Why did you decide to write this book?
- To see if I could write fiction. My father was science fiction writer Cordwainer Smith and I never felt I could match his skills. But I decided to try in a completely different genre.
You make good use of locations in the book – there’s a real sense of place. Are these locations significant for you?
- Yes, most of my working life was spent in small public libraries.
What advice would you give to aspiring authors?
- Just start writing, with a rough plot outline or a detailed one, and see what happens. Take part in the National Novel Writing Month in Novembers.
How would you advise a new author about traditional publishing versus self publishing?
- I'm made a good chunk of my living from self-publishing, so for people who have at least a little entrepreneurial skill or are willing to develop it, I do like that.
Dead in the Stacks is an absorbing read. How important was it to you to write with pace and energy?
- Glad you liked it. It was my first novel so I tried to keep it moving.
Why do your chapters have titles?
- I'm just used to that from having been a children's librarian where it was more common. As I was writing, I found it helped me with the flow of the tale.
How have readers responded to Dead in the Stacks?
- They liked it.
Where next? What are you working on now?
- I wrote two more cozies in the trilogy and now I'm writing my memoirs.
Synopsis
The Silvermine Public Library had never had a dead body on the floor before. The body was that of library board member Mark Wagner, and it could have been a heart attack.
But of course the possibility of murder came up. Who would have killed Mark? What about the many women he hit on, putting his big hands where they didn’t belong? What about the many people who had suffered from his rapacious real estate deals? If you counted up who was annoyed at Mark, it would be hundreds or even thousands of people in Silvermine (pop. 10,000). If you counted up who might really have done it, well, there were several suspects.

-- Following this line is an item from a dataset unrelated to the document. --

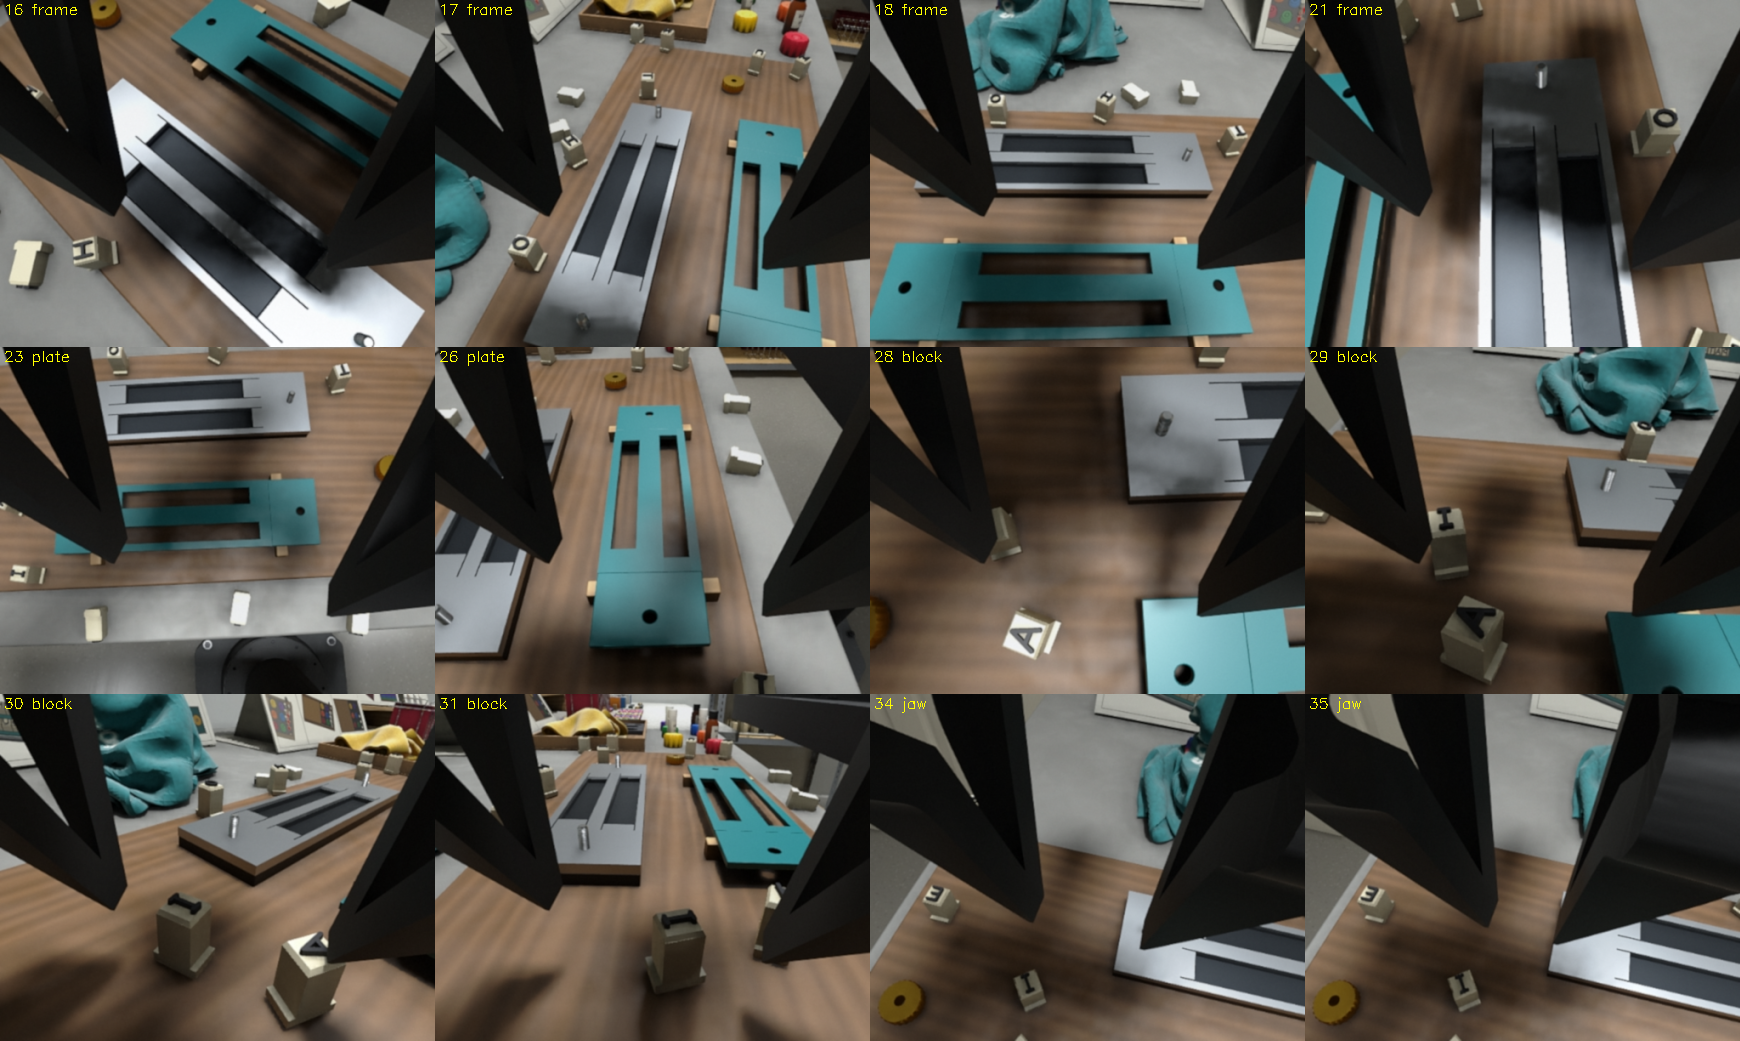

Some people were talking about the library director Lauren Long, but she had her hands full, trying to keep the momentum for a new library going forward while everyone’s attention was on the death. There was her love life to keep going, too, and then someone tried to break into her house, more than once.
Was she marked for murder? In this story, the first of the Curious Librarian Cozy Mystery series, author and librarian Zana Hart weaves a tale that leaves red herrings all over the library.